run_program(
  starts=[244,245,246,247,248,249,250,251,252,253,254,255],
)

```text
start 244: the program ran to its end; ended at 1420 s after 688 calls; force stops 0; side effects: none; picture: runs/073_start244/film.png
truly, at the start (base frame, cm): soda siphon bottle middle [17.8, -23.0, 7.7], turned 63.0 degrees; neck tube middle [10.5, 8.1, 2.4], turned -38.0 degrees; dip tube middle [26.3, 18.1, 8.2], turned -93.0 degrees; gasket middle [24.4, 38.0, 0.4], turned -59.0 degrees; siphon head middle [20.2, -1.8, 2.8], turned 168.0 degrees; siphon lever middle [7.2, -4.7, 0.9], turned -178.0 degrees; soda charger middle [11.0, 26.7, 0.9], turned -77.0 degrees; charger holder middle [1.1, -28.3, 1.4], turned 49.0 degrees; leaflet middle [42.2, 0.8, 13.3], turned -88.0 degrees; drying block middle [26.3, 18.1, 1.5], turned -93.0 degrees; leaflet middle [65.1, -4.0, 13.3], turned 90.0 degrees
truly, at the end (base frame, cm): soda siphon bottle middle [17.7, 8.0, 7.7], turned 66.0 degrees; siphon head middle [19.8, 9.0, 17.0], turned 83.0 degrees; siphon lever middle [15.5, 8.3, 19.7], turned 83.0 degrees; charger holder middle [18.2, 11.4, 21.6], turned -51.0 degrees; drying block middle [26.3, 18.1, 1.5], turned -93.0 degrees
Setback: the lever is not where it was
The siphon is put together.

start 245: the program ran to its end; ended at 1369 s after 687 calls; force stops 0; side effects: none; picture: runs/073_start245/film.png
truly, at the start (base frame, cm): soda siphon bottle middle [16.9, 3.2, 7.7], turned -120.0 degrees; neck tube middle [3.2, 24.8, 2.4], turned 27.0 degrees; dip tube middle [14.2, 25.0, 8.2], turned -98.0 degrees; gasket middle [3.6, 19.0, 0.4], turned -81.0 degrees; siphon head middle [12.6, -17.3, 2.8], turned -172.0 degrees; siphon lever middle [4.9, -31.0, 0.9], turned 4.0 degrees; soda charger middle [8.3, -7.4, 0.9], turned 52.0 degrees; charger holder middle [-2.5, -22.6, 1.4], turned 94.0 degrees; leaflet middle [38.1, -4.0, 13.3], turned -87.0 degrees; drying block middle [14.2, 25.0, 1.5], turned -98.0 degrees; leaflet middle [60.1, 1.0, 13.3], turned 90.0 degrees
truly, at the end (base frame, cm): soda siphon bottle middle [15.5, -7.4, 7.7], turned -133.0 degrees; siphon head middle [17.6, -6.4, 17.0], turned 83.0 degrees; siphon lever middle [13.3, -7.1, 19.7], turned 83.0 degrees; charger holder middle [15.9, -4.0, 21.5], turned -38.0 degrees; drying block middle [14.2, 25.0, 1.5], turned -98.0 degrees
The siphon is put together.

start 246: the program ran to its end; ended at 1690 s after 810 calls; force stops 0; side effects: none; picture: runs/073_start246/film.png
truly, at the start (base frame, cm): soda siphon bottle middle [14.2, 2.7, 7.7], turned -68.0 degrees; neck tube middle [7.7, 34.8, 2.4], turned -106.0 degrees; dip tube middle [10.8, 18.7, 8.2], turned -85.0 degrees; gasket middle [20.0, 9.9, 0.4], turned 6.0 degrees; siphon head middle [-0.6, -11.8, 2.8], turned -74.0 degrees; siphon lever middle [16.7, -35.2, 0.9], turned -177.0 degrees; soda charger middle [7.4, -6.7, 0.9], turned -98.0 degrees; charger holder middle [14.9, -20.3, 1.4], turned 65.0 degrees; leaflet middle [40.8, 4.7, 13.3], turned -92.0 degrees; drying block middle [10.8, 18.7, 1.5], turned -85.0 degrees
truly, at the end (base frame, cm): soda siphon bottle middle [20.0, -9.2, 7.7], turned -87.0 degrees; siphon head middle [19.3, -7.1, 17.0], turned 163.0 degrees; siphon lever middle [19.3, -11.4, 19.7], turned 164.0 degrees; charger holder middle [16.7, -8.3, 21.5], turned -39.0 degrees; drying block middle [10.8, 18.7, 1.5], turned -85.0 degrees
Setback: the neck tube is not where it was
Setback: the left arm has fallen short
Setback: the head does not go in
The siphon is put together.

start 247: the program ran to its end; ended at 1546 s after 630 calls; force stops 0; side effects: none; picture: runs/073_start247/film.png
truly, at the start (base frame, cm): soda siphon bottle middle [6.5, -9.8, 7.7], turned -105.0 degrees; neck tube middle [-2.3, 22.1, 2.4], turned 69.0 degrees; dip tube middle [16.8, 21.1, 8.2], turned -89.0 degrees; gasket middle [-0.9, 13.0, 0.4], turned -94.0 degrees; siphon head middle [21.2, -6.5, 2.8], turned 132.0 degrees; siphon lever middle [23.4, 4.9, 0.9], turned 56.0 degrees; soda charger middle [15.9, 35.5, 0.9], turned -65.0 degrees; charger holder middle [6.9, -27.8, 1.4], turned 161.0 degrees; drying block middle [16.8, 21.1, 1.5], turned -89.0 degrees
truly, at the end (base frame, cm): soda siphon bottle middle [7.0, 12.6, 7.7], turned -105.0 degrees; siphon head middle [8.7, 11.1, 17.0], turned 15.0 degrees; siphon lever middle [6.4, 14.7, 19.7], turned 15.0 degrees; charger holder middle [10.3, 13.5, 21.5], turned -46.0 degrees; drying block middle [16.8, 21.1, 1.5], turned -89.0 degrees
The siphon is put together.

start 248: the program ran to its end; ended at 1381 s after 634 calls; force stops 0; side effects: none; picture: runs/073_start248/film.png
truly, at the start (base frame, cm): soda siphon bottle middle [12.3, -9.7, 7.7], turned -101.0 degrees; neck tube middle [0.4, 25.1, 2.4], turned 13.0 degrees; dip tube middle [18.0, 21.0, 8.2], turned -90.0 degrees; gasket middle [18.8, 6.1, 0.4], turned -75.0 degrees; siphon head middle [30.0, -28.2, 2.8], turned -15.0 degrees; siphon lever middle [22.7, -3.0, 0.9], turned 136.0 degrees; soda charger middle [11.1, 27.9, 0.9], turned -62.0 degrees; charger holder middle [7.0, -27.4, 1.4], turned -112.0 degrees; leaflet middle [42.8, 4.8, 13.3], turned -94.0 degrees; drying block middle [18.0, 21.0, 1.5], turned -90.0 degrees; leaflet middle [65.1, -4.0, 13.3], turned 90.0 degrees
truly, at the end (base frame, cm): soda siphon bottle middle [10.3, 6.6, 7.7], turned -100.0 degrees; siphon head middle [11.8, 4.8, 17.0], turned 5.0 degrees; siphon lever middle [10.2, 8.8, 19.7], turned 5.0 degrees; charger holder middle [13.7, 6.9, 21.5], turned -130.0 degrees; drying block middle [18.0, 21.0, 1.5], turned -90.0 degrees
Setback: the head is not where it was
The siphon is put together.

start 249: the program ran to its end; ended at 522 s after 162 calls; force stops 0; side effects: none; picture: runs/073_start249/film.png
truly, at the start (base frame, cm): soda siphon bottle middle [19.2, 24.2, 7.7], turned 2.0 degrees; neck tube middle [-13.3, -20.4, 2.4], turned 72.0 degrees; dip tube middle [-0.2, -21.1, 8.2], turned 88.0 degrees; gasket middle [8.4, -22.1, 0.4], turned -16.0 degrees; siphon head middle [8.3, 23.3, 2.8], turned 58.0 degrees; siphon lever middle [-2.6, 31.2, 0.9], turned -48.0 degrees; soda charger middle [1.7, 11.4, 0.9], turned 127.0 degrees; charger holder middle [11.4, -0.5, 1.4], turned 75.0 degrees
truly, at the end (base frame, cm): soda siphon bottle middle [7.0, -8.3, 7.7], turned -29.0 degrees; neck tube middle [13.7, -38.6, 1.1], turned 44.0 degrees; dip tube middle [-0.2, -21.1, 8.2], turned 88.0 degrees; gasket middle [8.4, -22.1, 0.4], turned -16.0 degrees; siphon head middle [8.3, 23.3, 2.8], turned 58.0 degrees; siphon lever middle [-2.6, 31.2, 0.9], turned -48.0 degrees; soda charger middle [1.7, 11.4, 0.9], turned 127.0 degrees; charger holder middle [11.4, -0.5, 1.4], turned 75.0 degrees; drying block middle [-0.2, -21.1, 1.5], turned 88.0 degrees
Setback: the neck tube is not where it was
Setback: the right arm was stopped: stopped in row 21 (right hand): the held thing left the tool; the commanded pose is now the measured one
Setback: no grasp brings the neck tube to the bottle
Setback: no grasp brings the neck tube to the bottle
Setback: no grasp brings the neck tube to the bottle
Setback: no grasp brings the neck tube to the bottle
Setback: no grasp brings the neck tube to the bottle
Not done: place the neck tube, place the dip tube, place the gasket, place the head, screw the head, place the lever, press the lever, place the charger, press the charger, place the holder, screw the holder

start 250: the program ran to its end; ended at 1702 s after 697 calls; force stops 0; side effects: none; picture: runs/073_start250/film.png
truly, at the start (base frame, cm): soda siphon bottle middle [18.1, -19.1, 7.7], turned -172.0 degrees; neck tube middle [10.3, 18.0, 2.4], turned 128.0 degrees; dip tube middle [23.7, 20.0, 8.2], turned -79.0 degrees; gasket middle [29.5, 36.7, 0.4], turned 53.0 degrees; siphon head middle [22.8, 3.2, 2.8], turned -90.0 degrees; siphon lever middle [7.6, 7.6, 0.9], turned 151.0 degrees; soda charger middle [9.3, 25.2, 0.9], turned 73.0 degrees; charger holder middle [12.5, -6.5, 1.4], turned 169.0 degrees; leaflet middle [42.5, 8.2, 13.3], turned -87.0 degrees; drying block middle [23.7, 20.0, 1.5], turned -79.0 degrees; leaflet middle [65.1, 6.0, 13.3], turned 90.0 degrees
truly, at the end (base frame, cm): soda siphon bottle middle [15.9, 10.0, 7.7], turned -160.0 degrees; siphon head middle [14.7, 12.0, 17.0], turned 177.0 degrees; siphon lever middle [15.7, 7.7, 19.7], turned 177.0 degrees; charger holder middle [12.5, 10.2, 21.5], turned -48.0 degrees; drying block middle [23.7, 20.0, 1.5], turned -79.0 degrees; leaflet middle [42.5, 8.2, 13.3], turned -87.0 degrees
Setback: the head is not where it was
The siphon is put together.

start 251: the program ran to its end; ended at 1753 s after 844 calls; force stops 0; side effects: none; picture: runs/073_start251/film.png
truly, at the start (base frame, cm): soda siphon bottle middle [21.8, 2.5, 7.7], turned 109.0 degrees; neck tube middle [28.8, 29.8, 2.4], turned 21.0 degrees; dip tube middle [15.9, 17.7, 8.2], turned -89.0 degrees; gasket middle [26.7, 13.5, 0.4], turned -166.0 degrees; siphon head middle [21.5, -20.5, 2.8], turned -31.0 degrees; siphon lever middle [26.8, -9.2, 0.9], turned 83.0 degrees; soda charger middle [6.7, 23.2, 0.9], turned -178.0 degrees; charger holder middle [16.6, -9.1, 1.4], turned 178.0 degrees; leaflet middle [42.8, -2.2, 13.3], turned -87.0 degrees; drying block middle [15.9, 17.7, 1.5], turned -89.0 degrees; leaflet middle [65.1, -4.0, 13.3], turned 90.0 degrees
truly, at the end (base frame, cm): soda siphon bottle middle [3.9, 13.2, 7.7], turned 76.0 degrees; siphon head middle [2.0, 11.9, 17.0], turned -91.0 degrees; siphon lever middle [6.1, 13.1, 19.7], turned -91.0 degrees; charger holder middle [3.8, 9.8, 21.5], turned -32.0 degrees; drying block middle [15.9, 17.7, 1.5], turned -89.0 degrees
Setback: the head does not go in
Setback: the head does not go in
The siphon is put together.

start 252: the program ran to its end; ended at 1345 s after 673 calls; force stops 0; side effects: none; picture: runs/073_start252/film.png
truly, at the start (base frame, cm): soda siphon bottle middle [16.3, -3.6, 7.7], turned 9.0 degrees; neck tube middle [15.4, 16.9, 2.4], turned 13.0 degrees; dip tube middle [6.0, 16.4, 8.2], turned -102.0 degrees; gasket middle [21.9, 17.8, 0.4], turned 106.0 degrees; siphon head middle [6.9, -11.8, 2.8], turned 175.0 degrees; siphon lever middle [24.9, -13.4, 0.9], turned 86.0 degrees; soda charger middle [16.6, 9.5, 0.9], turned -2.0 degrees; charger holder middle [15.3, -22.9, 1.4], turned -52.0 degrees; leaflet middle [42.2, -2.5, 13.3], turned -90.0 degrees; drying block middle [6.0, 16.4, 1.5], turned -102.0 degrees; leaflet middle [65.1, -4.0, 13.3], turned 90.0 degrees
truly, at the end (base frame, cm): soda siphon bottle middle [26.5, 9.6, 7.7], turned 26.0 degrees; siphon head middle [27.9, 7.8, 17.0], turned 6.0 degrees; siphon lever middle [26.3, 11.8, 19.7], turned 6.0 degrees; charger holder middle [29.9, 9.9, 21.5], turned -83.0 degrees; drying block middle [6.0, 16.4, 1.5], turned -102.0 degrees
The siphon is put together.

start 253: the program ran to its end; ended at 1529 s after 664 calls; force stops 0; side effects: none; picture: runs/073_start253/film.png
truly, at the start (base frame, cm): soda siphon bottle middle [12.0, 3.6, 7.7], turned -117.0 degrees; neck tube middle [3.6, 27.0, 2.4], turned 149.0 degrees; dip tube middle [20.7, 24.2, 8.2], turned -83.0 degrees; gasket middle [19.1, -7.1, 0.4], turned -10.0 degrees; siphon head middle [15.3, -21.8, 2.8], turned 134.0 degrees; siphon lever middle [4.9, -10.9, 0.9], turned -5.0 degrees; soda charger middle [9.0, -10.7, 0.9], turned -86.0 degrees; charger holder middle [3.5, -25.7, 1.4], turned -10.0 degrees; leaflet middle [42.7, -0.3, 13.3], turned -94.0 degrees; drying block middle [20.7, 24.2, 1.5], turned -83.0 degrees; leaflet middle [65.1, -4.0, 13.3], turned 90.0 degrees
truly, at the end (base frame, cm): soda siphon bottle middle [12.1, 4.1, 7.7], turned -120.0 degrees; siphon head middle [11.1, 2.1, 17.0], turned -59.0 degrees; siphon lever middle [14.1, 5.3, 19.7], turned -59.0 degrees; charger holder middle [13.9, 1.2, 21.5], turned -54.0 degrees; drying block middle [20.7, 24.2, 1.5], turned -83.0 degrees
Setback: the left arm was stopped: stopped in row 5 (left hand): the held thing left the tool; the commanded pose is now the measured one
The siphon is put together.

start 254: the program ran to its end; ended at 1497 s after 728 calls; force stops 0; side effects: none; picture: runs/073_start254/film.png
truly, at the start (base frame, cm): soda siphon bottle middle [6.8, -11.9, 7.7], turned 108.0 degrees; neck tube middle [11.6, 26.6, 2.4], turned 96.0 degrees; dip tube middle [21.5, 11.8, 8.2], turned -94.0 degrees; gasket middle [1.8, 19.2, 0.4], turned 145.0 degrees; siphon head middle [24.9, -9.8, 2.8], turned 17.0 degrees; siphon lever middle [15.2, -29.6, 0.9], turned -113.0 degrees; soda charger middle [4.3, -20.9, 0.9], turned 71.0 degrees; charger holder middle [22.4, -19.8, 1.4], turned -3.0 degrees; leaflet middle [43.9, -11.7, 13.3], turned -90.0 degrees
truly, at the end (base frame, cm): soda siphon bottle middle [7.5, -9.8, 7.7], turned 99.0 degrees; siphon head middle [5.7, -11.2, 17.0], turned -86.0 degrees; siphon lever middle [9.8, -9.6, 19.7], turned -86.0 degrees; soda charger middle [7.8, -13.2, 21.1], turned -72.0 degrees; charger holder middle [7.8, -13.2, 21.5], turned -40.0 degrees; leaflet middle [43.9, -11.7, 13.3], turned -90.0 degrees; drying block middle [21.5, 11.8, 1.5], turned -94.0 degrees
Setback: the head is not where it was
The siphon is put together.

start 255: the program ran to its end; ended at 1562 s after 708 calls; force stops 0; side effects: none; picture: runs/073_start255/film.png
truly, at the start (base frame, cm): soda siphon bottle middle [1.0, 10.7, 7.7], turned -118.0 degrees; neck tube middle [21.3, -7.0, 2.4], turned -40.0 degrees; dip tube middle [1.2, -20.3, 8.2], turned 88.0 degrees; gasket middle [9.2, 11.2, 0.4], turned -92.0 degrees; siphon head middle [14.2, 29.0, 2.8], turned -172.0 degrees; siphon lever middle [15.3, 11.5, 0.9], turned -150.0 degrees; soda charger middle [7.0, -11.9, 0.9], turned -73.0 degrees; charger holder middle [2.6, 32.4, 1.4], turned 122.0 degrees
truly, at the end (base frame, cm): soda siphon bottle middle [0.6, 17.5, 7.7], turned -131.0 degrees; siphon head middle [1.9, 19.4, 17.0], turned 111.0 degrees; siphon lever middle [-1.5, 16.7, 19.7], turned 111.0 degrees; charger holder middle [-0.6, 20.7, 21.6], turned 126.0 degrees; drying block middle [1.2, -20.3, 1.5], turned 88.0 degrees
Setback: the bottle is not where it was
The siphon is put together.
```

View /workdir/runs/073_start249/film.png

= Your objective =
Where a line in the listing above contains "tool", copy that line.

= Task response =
Setback: the right arm was stopped: stopped in row 21 (right hand): the held thing left the tool; the commanded pose is now the measured one
Setback: the left arm was stopped: stopped in row 5 (left hand): the held thing left the tool; the commanded pose is now the measured one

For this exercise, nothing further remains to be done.